Since modern English contains fewer rhymes than Roland’s French, English translations of Roland rarely attempt to replicate the original’s meter or rhyme scheme. Glyn Burgess’s version translates the meaning of each line directly from the French but does not rhyme or maintain a consistent meter.
Contemporary editors often translate chanson de geste as “song of deeds.” However, the Old French term geste also encompasses ideas of family, people, or history. In this way, the chanson de geste that dominated French literature from the 11th to the 15th century is a variant of epic poetry. Epic poetry focuses on the extraordinary deeds of characters who exemplify or represent a larger people. Typically, these literary works shape the ethical and moral framework of their society. The earliest epics, such as The Epic of Gilgamesh or Homer’s Iliad, also double as works of mythology.
Many early modern poets intended their works to be performed orally and from memory. This is especially true for the epic form, which employs formulaic sentence structure and repetitive imagery as mnemonic aids. Scholars who believe that the surviving Roland is a written version of an oral text point to the poem’s use of repetition as evidence.
Like many oral epics, Roland repeats phrases, scenes, and even whole lines. When the Saracen leaders discuss Charlemagne, for instance, they repeat the line “To my knowledge he is over two hundred years old” (Lines 524, 539, 552) three times. The speaker could intend this repetition comically, to emphasize how little knowledge the Saracens have of Charlemagne and his forces. Similarly, when Oliver advises Roland to “blow [his] horn” (Line 1051), the poem repeats the phrase “Companion Roland, blow your horn” (Lines 1051, 1059, 1070) to replicate Oliver’s pleading tone.
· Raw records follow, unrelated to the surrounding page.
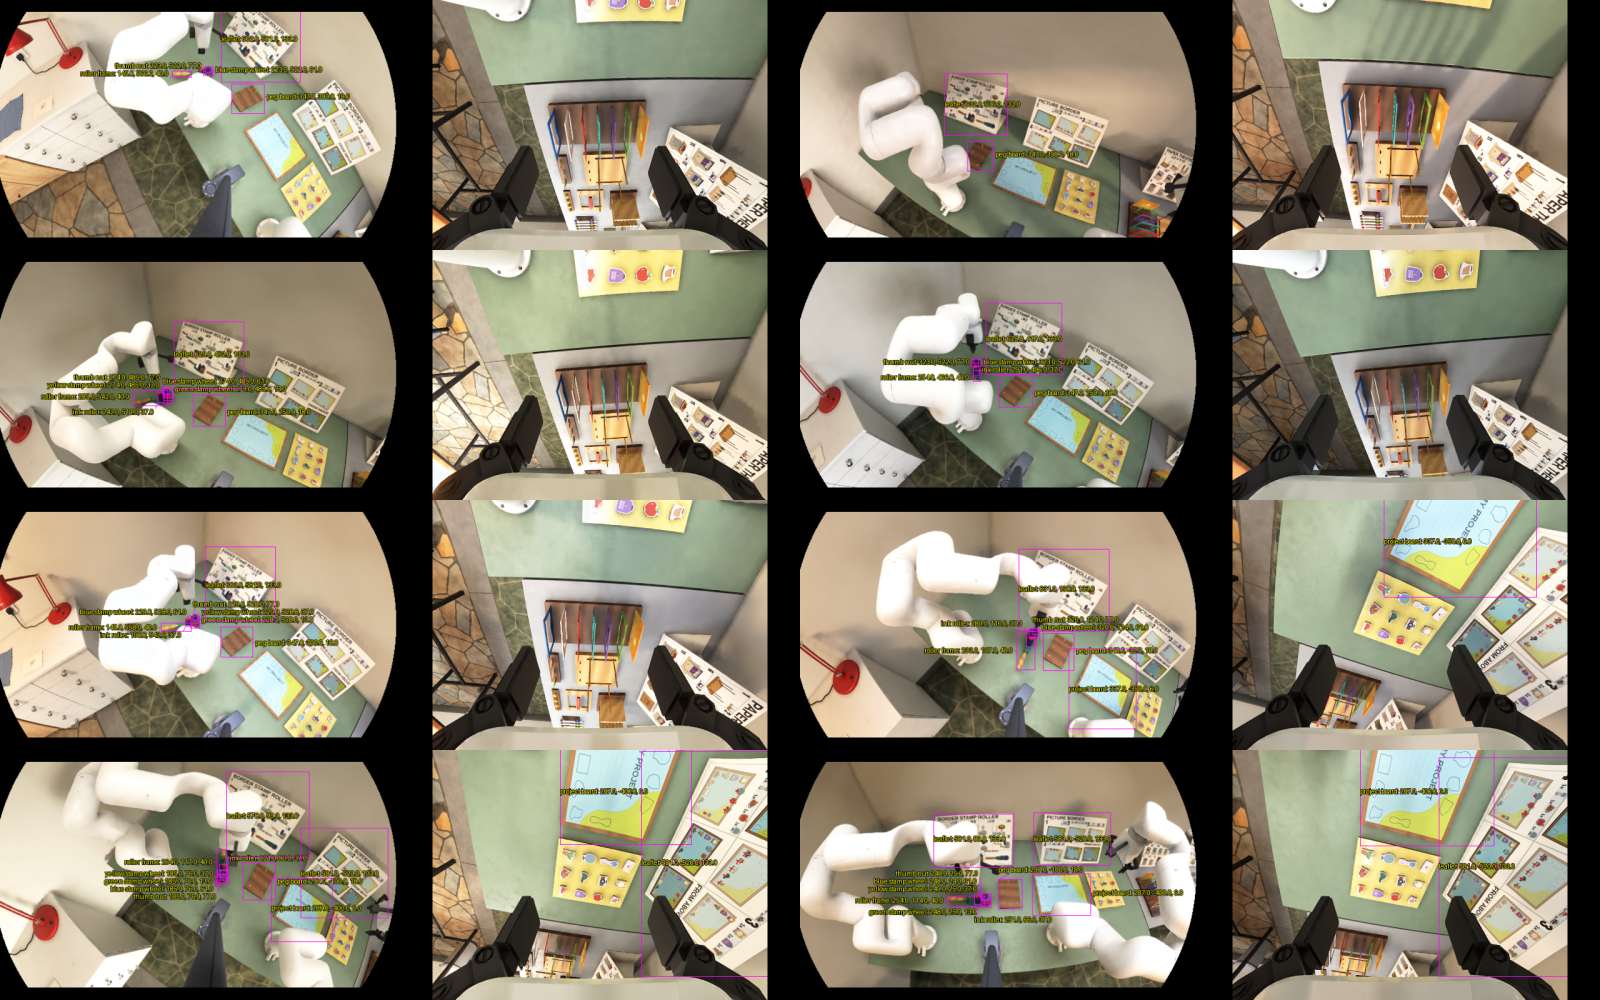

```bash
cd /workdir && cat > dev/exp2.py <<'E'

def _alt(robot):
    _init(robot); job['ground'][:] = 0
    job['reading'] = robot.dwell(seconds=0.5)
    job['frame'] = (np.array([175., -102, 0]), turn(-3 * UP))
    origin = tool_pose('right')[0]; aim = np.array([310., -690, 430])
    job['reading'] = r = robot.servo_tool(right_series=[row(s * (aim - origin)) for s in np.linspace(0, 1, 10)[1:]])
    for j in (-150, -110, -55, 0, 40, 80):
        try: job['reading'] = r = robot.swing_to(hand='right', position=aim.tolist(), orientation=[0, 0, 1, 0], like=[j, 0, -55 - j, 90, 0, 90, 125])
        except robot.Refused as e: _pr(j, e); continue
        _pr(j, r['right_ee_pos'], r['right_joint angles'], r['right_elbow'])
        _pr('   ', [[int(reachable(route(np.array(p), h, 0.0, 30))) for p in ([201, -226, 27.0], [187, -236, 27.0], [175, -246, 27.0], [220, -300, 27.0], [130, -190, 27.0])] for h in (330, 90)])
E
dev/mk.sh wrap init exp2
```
The narrative’s repetition of scenes is perhaps the most interesting of Roland’s formal qualities. Roland only sounds “his oliphant in great agony” (Line 1762) once in the poem, but the speaker returns to the scene shortly afterward and repeats it in reverse with some variation: “Roland is bleeding from the mouth; / In his skull the temple is burst. / He blows the oliphant with pain and anguish” (Lines 1785-87). This repetition of an entire scene allows the narrator to capture the battlefield’s detail by including concurrent events.
Parataxis is a rhetorical device wherein the writer juxtaposes the clauses of a sentence without connecting them grammatically. The Roland poet uses parataxis as a method to move from one action to another without a sense of causation. This replicates the chaos of a battlefield and gives the poem a cinematic quality, since the narrative voice cuts from one image to the next. When Charlemagne establishes his garrison in Saragossa, for example, the speaker says he “left a thousand warriors there; / They guard the city for the emperor” (Lines 3677-78).
When Ganelon delivers Charlemagne’s message to the Saracens, he states that Charlemagne “requires / That you receive the holy Christian faith; / He wishes to give you half of Spain as a fief” (Lines 430-32). This grammatical disconnect (represented by a semi-colon) between the conversion and Charlemagne’s wish to return part of Spain is an example of parataxis. Here the device works to demonstrate that, in Ganelon’s offer, the gift and the religious conversion do not follow each other.